Zen Dochterman, "Mulholland's Aqueduct Dreams of Salmon and Dynamite"

All Day

I propose to install several poems at the corner of Cahuenga and Mulholland that will take the form of dialogues between William Mulholland, the ghosts of Owens Valley, pre-1848 Mexican inhabitants of LA and the indigenous Tong-Va. These poems will allegorize the competing visions of Los Angeles propounded by these various groups.

The meeting of Mulholland and Cahuenga streets symbolizes a clash of several worlds in the fight over LA's destiny.

Mulholland, after whom the street was named, was a self-proclaimed Moses who would lead water from the Owens Valley on an exodus of more than 200 miles to our city via the massive aqueduct projects of the 1920's. Resistance to the project was fierce in Owens Valley, resulting in repeated dynamiting of the aqueduct itself and the seizure of the aqueduct by local residents in 1924.

Likewise the name "Cahuenga" designates an old Tong-Va town (literally Mountain-Place) and the Campo de Cahuenga in present day Studio City is the site of the Mexican surrender during the Mexican-American War, a prelude for the capture of the State by American forces in the Treaty of Guadalupe Hidalgo a year later.

These poems will develop an asynchronic dialogue between the conflicting desires and hopes of each group and reveal points of conflict and violence that undergird our own contemporary experience of the city.

 

6713 Mulholland

Tyr Jung, "Threading the Labyrinth: Beginning the Journey"

12:00 PM to 3:30 PM

I will be installing a temporary "Classical 7-Circuit Labyrinth" off of Mulholland Drive in children's sidewalk chalk, birdseed and wildflower seeds. This will leave a minimal impact on the environment and after the installation the birds will have something to eat and in the following spring/summer there will be wildflowers in bloom where the labyrinth once was.

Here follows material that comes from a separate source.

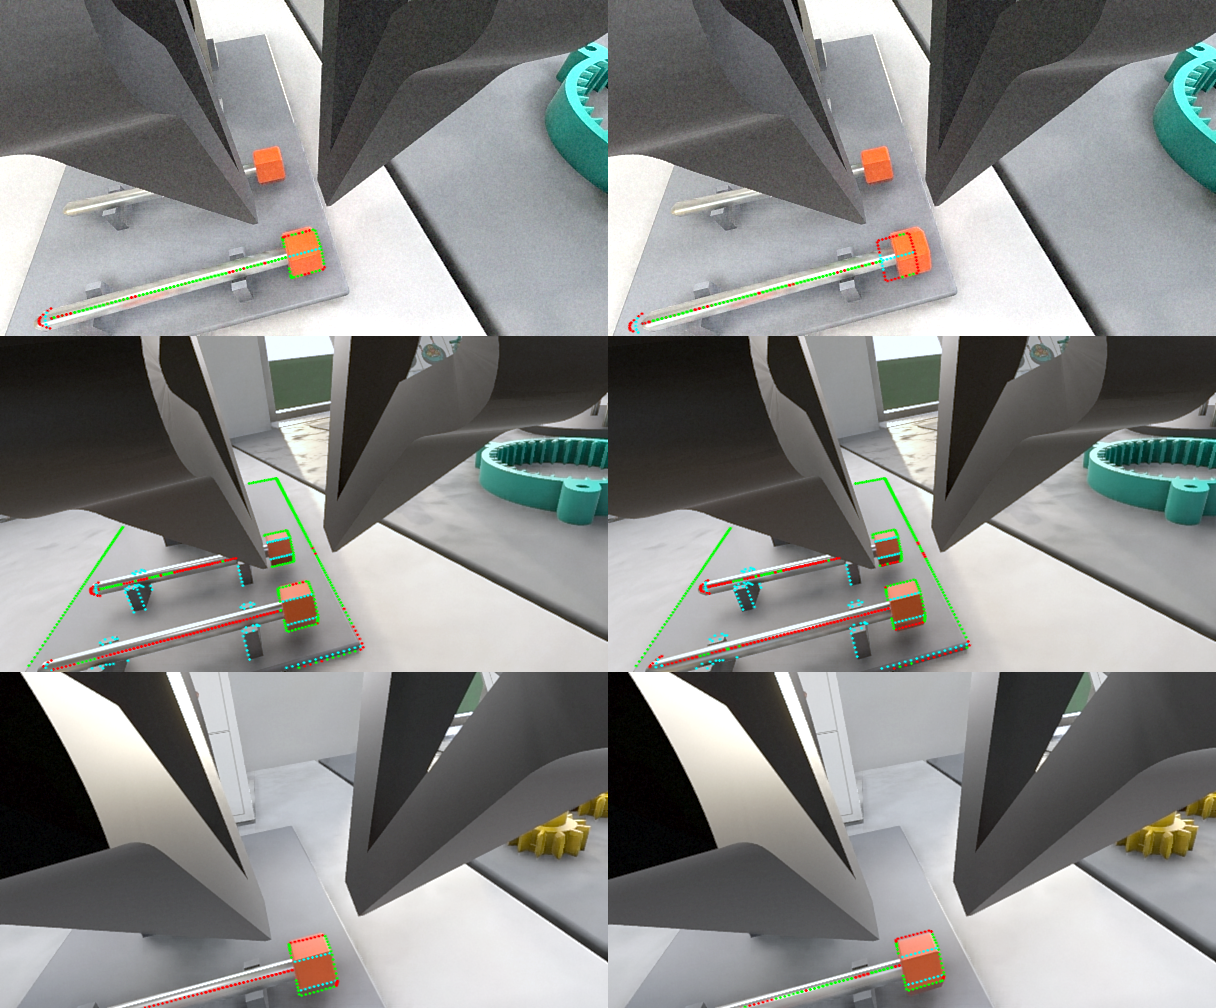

This is an exercise in sacred temporal space and is symbolically tied the beginning of Mulholland Drive at the Cahuenga Pass, and just as The Labyrinth is a replete with twists, turns and blind curves, Mulholland Drive has these in abundance as well…

Join me in a walking meditation on the path of changes and transitions, preparing for a world yet to come…

 

6731 Mulholland

Janne Larsen, "The Smell Of"

12:00 PM to 3:00 PM

I would like to pass out car freshner's at the beginning of the drive. I would like to stand by the side of the road with an orange vest and a sign and give out car fresheners that smell like absolutely nothing. These will be entitled things that actually have smells but humans can't smell them like stress, fear, smallness. These will be made out of old maps of different places and the title of the smell will be written in large letters across them.

When visitors come by the entrance they will roll down their passenger side window and I will reach over and install their freshener on their rearview mirror.

PLUS PROGRAM-MAPS AND OTHER CARPOOL ART

 

6731 Mulholland

Emma Kemp, "Endurance is a cold America"

12:00 PM to 3:00 PM

My name is Emma Kemp, I am an artist from London, U.K, currently living and studying in LA (CalArts).

Moving from a city like London, which facilitates a large number of residents in a dense labyrinth of cityscape, where everyone is sandwiched together in a maze of historical to contemporary architecture and where public transport / travel by foot is the most viable means of movement, Los Angeles posed a whole new methodology of navigation. Upon arrival, I immediately purchased a vehicle, feeling trapped by the sheer expanse of road between buildings. It is a strange thing, to be inhibited by space. A product of modern living, where extreme distances are no longer interrogable by foot.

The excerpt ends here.